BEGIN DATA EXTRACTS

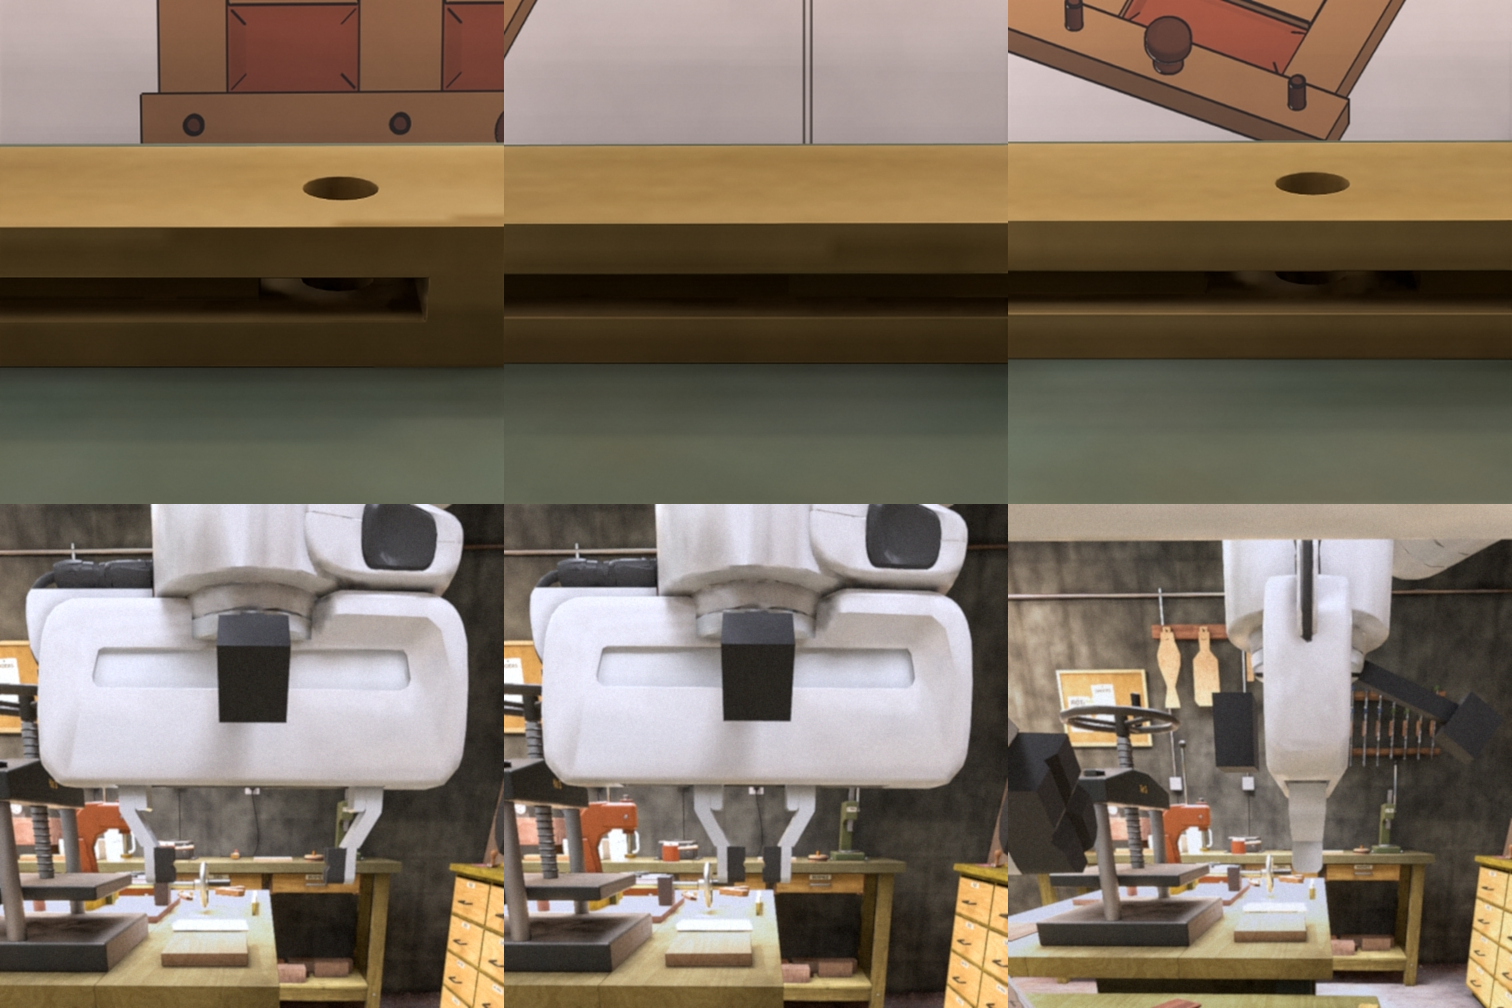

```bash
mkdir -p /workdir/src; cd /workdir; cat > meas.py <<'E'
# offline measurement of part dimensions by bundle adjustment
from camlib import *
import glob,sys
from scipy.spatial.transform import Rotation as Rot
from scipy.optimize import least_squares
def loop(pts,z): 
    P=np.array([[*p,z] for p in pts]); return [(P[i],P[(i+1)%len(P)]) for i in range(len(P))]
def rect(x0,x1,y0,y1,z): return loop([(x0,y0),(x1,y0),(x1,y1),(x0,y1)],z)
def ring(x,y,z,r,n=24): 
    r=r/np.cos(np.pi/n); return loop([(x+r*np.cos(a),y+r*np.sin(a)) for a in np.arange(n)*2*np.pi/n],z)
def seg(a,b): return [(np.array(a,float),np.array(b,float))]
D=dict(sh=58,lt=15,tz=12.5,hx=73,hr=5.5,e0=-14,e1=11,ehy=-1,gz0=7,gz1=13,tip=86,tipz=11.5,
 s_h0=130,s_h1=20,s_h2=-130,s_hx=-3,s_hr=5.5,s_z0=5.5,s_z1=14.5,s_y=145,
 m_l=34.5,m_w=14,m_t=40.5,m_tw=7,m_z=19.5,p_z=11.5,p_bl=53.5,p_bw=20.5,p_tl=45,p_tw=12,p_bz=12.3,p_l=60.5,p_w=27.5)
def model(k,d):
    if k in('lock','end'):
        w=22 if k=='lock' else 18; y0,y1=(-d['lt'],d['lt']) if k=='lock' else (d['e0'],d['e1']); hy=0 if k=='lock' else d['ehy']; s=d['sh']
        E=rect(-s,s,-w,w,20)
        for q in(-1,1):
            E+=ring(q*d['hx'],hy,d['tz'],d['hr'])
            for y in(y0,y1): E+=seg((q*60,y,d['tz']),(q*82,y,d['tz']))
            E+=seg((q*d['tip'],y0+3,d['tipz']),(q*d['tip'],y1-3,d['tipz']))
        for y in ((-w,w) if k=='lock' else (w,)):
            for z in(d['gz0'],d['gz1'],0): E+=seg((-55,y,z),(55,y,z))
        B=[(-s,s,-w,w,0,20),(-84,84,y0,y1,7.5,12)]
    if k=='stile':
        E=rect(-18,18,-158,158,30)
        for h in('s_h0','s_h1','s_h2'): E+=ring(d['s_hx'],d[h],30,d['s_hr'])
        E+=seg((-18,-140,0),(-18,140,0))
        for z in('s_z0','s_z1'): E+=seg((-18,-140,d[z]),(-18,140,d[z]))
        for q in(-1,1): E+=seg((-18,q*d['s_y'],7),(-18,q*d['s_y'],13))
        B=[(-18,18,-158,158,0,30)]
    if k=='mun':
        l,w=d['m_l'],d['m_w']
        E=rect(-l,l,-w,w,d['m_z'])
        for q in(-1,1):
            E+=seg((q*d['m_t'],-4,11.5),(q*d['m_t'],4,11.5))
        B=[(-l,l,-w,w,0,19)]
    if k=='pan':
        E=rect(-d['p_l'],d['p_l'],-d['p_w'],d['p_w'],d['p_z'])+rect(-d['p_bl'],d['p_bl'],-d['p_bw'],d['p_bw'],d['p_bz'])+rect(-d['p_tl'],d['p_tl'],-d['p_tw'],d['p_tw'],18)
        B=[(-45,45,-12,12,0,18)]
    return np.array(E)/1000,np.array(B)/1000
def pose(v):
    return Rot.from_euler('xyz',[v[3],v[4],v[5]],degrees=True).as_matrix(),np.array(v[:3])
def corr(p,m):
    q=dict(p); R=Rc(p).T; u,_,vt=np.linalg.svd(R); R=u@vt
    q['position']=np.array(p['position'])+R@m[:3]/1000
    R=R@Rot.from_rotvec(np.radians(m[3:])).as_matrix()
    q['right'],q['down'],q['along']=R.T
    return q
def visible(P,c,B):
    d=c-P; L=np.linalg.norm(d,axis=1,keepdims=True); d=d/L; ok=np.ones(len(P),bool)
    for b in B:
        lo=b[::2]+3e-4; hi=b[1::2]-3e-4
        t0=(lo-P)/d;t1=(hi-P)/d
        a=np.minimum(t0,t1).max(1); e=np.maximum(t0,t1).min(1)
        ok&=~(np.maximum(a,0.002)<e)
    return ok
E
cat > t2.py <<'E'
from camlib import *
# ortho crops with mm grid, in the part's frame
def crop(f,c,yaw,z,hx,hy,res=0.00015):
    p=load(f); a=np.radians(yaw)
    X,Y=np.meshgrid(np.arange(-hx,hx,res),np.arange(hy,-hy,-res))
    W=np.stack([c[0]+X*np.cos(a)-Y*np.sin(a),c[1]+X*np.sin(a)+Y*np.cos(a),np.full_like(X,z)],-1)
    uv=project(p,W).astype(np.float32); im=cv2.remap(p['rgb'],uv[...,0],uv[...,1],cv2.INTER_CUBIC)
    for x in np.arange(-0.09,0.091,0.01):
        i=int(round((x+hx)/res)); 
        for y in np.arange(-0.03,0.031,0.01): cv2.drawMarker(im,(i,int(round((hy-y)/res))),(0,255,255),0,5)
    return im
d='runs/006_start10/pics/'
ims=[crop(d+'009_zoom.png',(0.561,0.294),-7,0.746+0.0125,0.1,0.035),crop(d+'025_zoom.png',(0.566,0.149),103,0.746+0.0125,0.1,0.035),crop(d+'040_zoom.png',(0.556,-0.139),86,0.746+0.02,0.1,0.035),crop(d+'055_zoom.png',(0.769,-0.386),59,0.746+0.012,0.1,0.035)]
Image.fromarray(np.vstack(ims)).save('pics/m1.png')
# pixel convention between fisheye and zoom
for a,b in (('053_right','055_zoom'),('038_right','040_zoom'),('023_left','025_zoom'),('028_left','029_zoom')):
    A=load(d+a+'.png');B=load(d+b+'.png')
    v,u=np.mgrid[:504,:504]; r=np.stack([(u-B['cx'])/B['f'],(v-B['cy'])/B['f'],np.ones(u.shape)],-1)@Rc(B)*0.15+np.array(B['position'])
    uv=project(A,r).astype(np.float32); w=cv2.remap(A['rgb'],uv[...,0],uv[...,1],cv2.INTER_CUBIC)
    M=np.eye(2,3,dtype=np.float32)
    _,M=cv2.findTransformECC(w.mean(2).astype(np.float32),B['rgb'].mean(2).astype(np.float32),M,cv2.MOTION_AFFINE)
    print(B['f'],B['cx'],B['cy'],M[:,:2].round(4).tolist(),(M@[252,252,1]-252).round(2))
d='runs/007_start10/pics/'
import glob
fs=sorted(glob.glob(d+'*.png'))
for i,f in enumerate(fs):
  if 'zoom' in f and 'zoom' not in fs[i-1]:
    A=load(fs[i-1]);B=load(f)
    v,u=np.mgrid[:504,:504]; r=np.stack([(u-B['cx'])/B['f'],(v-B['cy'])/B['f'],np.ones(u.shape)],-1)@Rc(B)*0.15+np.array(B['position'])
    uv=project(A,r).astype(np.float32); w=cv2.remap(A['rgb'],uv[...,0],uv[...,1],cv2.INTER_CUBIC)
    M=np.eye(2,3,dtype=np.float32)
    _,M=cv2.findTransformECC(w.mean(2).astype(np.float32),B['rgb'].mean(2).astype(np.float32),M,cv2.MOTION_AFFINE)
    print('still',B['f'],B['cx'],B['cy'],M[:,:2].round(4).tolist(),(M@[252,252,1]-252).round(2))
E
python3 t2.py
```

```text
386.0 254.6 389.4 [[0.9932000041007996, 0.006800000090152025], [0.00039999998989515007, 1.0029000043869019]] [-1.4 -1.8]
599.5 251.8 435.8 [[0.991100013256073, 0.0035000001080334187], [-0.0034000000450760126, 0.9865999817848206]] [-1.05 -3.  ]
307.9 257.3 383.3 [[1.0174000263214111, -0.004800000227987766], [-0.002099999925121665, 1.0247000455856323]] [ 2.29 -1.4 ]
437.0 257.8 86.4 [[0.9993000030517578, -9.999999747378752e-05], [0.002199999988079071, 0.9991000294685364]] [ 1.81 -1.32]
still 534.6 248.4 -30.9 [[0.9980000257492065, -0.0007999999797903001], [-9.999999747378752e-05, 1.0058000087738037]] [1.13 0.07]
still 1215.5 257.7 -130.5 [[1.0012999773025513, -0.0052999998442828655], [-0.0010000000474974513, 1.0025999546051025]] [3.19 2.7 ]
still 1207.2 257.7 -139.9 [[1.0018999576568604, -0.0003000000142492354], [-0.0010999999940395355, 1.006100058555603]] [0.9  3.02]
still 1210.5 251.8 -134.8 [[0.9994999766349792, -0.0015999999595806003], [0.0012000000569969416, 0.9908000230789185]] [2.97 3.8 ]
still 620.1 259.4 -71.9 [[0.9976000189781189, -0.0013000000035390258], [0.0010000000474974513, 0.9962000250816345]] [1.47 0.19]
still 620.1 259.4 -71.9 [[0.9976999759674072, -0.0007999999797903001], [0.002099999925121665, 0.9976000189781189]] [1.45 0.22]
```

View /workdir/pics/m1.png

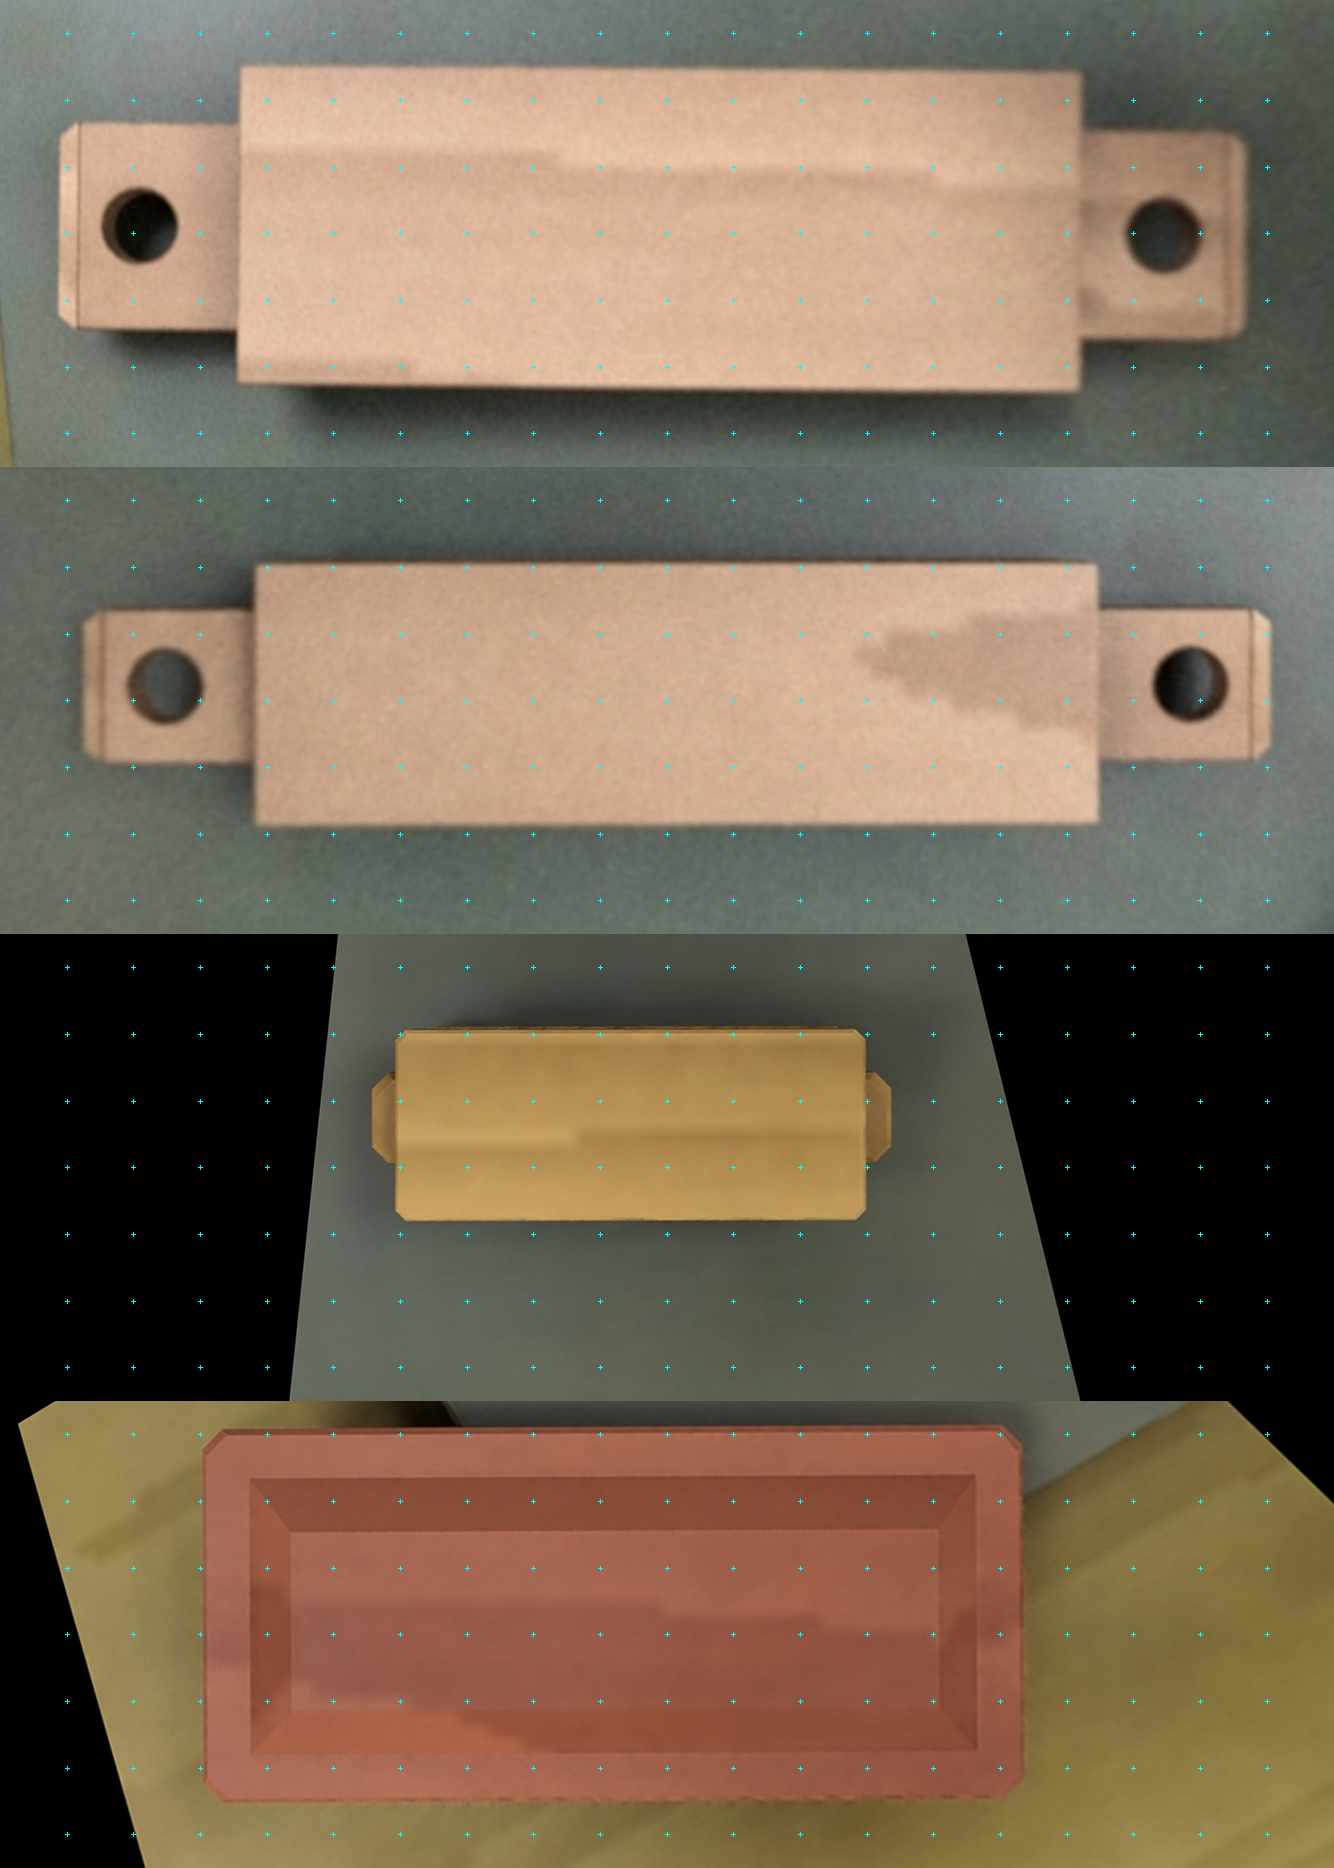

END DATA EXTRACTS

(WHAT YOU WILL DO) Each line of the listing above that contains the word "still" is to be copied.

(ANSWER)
    print('still',B['f'],B['cx'],B['cy'],M[:,:2].round(4).tolist(),(M@[252,252,1]-252).round(2))
still 534.6 248.4 -30.9 [[0.9980000257492065, -0.0007999999797903001], [-9.999999747378752e-05, 1.0058000087738037]] [1.13 0.07]
still 1215.5 257.7 -130.5 [[1.0012999773025513, -0.0052999998442828655], [-0.0010000000474974513, 1.0025999546051025]] [3.19 2.7 ]
still 1207.2 257.7 -139.9 [[1.0018999576568604, -0.0003000000142492354], [-0.0010999999940395355, 1.006100058555603]] [0.9  3.02]
still 1210.5 251.8 -134.8 [[0.9994999766349792, -0.0015999999595806003], [0.0012000000569969416, 0.9908000230789185]] [2.97 3.8 ]
still 620.1 259.4 -71.9 [[0.9976000189781189, -0.0013000000035390258], [0.0010000000474974513, 0.9962000250816345]] [1.47 0.19]
still 620.1 259.4 -71.9 [[0.9976999759674072, -0.0007999999797903001], [0.002099999925121665, 0.9976000189781189]] [1.45 0.22]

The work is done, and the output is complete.